Estensione familiare di Monsieur Ibrahim e i fiori del Corano (il bel film di François Dupeyron dal bel testo di Eric Emmanuel Schmitt) Almanya dimostra l’inesauribile ricchezza della “commedia nuova” basata sulle infinite situazioni drammaturgiche create dal meticciato metropolitano e in questo caso, più limitatamente, dai contraccolpi della migrazione nei rapporti familiari tra generazioni. La lista dei film riusciti in questo campo è infinita ma forse la vera novità sta nella generazione di autori “oriundi”che, già ampiamente presenti nel panorama letterario ora si affacciano pieni di energie, humour e qualche giustificata rivendicazione a descrivere la propria realtà bifronte, figli dell’integrazione ma nipoti di culture diverse e finalmente, dopo le prudenze mimetiche dei parenti immigrati di prima generazione, rivendicate come ricchezza. Se monsieur Ibrahim era il risultato sensibile e attento di una civiltà della tolleranza (straordinario valore occidentale che comunque comporta una qualche sfumatura di superiorità), e Abdellatif Kechiche col seducente Couscous aveva regalato l’illusione di un talento sincretico, questo sincretismo diventa ancora più significativo nella cordialità di un prodotto mediano, Alemanya appunto il cui sottotitolo Wilkommen in Deutschland molto dice dell’atteggiamento dei suoi autori, meglio autrici, le sorelle trentenni Samdereli: Nesrin, cosceneggiatrice e Yasemin, regista, nate a Dortmund e, quest’ultima, allieva della scuola di cinema di Monaco. 
 


 

Il benvenuto in Germania è quello che riceve il patriarca della famiglia, l’armeno Huseyin Yilmaz quando giunge il 10 settembre 1964, milionesimo straniero all’ufficio immigrati e, cedendo il posto per cortesia, si trova milionesimo +1 e quindi ri-precipitato nell’anonimato più oscuro.

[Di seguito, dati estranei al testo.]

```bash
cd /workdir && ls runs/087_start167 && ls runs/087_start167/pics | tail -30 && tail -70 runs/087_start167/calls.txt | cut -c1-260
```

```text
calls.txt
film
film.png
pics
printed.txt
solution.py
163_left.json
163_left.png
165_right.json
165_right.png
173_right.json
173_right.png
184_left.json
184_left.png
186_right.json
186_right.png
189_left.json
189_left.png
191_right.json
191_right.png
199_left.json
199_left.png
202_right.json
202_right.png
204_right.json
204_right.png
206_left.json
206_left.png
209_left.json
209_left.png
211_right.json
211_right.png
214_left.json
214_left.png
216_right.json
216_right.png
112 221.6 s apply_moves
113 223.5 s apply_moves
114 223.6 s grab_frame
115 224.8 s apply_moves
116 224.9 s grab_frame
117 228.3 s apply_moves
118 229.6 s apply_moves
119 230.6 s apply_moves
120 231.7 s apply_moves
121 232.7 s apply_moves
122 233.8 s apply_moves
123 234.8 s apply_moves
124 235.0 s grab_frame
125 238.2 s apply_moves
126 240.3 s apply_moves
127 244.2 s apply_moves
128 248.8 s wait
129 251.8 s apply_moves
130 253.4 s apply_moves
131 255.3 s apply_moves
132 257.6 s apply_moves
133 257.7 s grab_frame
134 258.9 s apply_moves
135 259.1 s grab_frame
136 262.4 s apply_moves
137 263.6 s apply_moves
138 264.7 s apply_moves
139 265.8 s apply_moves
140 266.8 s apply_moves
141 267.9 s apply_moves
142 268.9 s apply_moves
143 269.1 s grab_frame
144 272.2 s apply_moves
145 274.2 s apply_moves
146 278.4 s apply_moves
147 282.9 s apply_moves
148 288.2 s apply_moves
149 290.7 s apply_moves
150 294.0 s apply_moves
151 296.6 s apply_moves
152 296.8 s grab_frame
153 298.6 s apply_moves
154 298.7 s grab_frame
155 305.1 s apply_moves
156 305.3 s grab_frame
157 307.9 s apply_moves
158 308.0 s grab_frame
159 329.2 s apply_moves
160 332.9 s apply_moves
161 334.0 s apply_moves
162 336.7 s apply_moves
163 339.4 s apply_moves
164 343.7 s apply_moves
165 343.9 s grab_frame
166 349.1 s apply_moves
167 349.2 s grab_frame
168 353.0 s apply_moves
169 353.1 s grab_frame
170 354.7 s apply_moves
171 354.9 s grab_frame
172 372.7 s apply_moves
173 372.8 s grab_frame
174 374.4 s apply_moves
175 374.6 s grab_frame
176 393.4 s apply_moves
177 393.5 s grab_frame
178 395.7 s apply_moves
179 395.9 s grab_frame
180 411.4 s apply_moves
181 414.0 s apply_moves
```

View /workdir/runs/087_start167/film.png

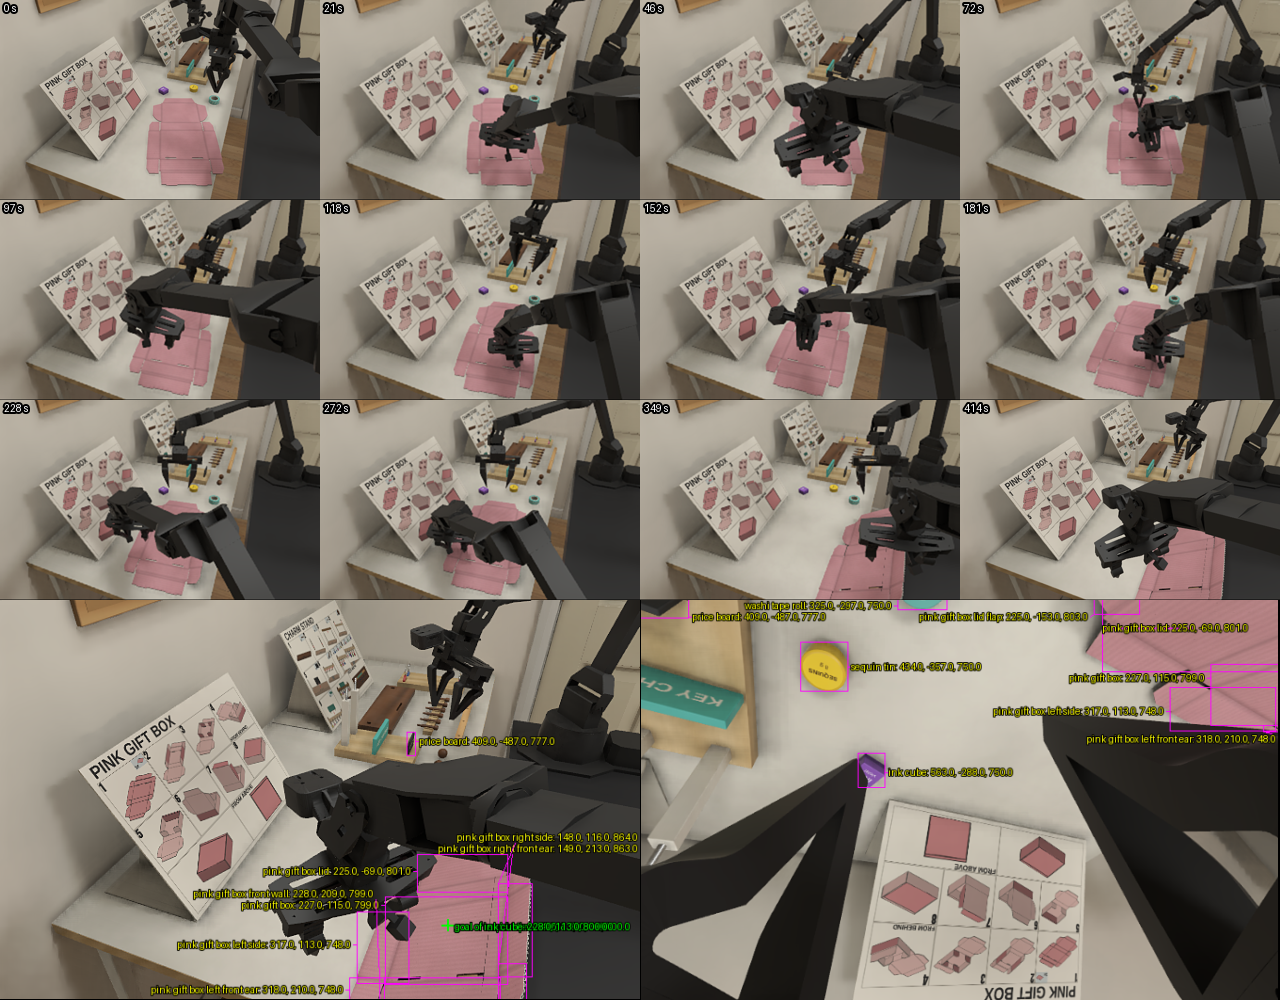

Proprio la sua storia oscura viene raccontata ad un nipote bambino, umiliato a scuola dal rifiuto dei compagni turchi ad immetterlo nella propria squadretta (non è più turco, essendo i suoi genitori ormai di nazionalità tedesca) e dalla parallela ripulsa dei tedeschi (che tedesco è uno che si chiama Cenk Canan e la cui famiglia proviene da un paese che non sta nemmeno nella carta d’Europa?). I quarantacinque anni della storia del patriarca, dei suoi figli e dei suoi nipoti, si snodano con grazia attraverso il racconto, fatto di armoniosi flashback, di una nipote che collega i fili dei racconti familiari, vissuti à rebours: dall’emozione per l’ottenimento del passaporto tedesco alla infanzia armena, all’innamoramento, all’immigrazione lacerante che prima priva per lungo tempo i figli del proprio  padre e poi, quando questi verrà a riprenderseli, degli amici e delle abitudini acquisite. E poi le emozioni della madre, prima chiusa nel guscio domestico e poi sempre più integrata;  a sorpresa, dopo quasi mezzo secolo la decisione autoritaria del ritorno in Armenia. 
 


 

Ma il vecchio è saggio e sa che la vita dei suoi è in Germania: il viaggio sarà semplicemente l’occasione per conoscere la propria storia e le proprie radici. Anche il destino è saggio e concluderà con un colpo di genio la vita dell’uomo, proprio la da dove era partito, là, dove un figlio resterà per ricostruire la casa che si era rivelata un rudere. Toccherà al nipote, al ritorno “in patria“ pronunciare dinanzi alla cancelliera tedesca che aveva invitato il nonno con altri immigrati di lungo corso ad un ricevimento d’onore, pronunciare le parole testamentarie del nonno “Sono felice”. Finalmente fiero il nipotino porterà a scuola una carta d’Europa che comprenda la sua Armenia e, non più “né turco né tedesco”, potrà forse un giorno sentirsi turco tedesco.